China's Treasury holdings fell to their lowest level since 2008, while overall foreign holdings dropped by $240 billion in a single month.

U.S. Department of the Treasury
U.S. Department of the Treasury      960px Treasury_building_ 282 29    Erich Robert Joli Weber / Wikimedia Commons (CC BY-SA 3.0)
By Free News Press Editorial Team
Published May 19, 2026 at 2:30 PM PDT

Foreign governments cut their holdings of U.S. Treasury bonds sharply in March, as the outbreak of fighting in the Middle East sent oil prices surging and pushed Asian currencies into freefall, forcing central banks to liquidate dollar reserves to defend their exchange rates.

China reduced its holdings to $652.3 billion, down roughly 6% from February, according to U.S. Treasury data released late Monday. That is the lowest level since September 2008. Japan, the single largest foreign holder of U.S. government debt, shed approximately $47 billion, bringing its holdings to $1.191 trillion. Overall foreign holdings fell to $9.25 trillion in March from $9.49 trillion in February.

The selloff came as the U.S.-Iran conflict and a surge in crude oil prices sent the Japanese yen and other Asian currencies tumbling. Regional economies that depend heavily on Gulf oil imports, including Japan, faced what analysts described as the largest energy shock in decades. Policymakers responded by selling part of their dollar-denominated assets to fund currency intervention.

"Given increased financial volatility since the start of the war in the Gulf, and resultant pressure on exchange rates, especially in Asia, it is not a surprise that U.S. Treasury holdings by central banks have fallen," said Frederic Neumann, chief Asia economist at HSBC. "Exchange market intervention to support local currencies will have led some central banks to sell a share of their U.S. Treasury holdings."

Neumann also noted that policymakers tend to recalibrate portfolios during periods of market stress, with some selling reflecting tactical concerns about rising inflation and falling bond values, as investors move into cash-like assets to ensure liquidity in case intervention needs escalate.

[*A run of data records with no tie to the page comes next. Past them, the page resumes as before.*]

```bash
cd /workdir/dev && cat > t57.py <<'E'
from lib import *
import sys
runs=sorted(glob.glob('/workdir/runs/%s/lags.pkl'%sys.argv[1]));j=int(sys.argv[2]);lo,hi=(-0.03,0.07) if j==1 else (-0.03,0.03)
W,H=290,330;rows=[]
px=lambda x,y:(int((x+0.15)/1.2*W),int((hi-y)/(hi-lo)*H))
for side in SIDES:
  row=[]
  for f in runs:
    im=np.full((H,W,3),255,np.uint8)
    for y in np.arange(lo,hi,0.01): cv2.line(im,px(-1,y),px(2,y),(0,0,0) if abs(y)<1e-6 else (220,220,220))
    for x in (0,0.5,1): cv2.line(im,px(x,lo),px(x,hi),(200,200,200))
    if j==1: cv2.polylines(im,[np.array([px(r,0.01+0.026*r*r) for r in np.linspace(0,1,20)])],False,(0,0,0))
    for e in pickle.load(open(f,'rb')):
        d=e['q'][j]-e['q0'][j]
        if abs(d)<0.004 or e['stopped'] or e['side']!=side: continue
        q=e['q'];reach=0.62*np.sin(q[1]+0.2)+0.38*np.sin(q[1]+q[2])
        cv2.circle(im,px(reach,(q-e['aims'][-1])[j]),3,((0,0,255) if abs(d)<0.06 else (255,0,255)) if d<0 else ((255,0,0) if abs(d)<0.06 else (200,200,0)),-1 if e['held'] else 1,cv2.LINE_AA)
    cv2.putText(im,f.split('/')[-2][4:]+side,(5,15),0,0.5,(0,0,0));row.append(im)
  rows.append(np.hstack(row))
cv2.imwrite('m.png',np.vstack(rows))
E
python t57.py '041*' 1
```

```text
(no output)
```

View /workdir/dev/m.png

The scale of the losses was significant. Foreign investors logged a $142.1 billion valuation loss on long-term Treasury holdings in March alone, as yields surged on inflation fears tied to the Middle East conflict. Investors demanded higher compensation for holding U.S. debt, pushing bond prices down across the board.

Not every country pulled back. The United Kingdom added roughly $29.6 billion to its holdings, bringing its total to $926.9 billion in March, bucking the broader trend as several smaller holders also retreated.

China's position is more complicated than the official numbers suggest, according to CNBC. Analysts have long argued that official figures undercount China's true exposure to U.S. debt markets, pointing to custodial centers like Belgium and Luxembourg as conduits for Chinese sovereign wealth and state-linked investment. If those shadow holdings are included, their aggregate figure appeared relatively steady. Belgium held $454.0 billion of U.S. government debt in March, roughly flat from the February level, while Luxembourg's holdings have been stable over the past year at around $439 billion, according to Tianchen Xu, senior economist at the Economist Intelligence Unit.

Treasury data for April, due next month, may show how far central banks are willing to go to stabilize their currencies if the energy shock persists.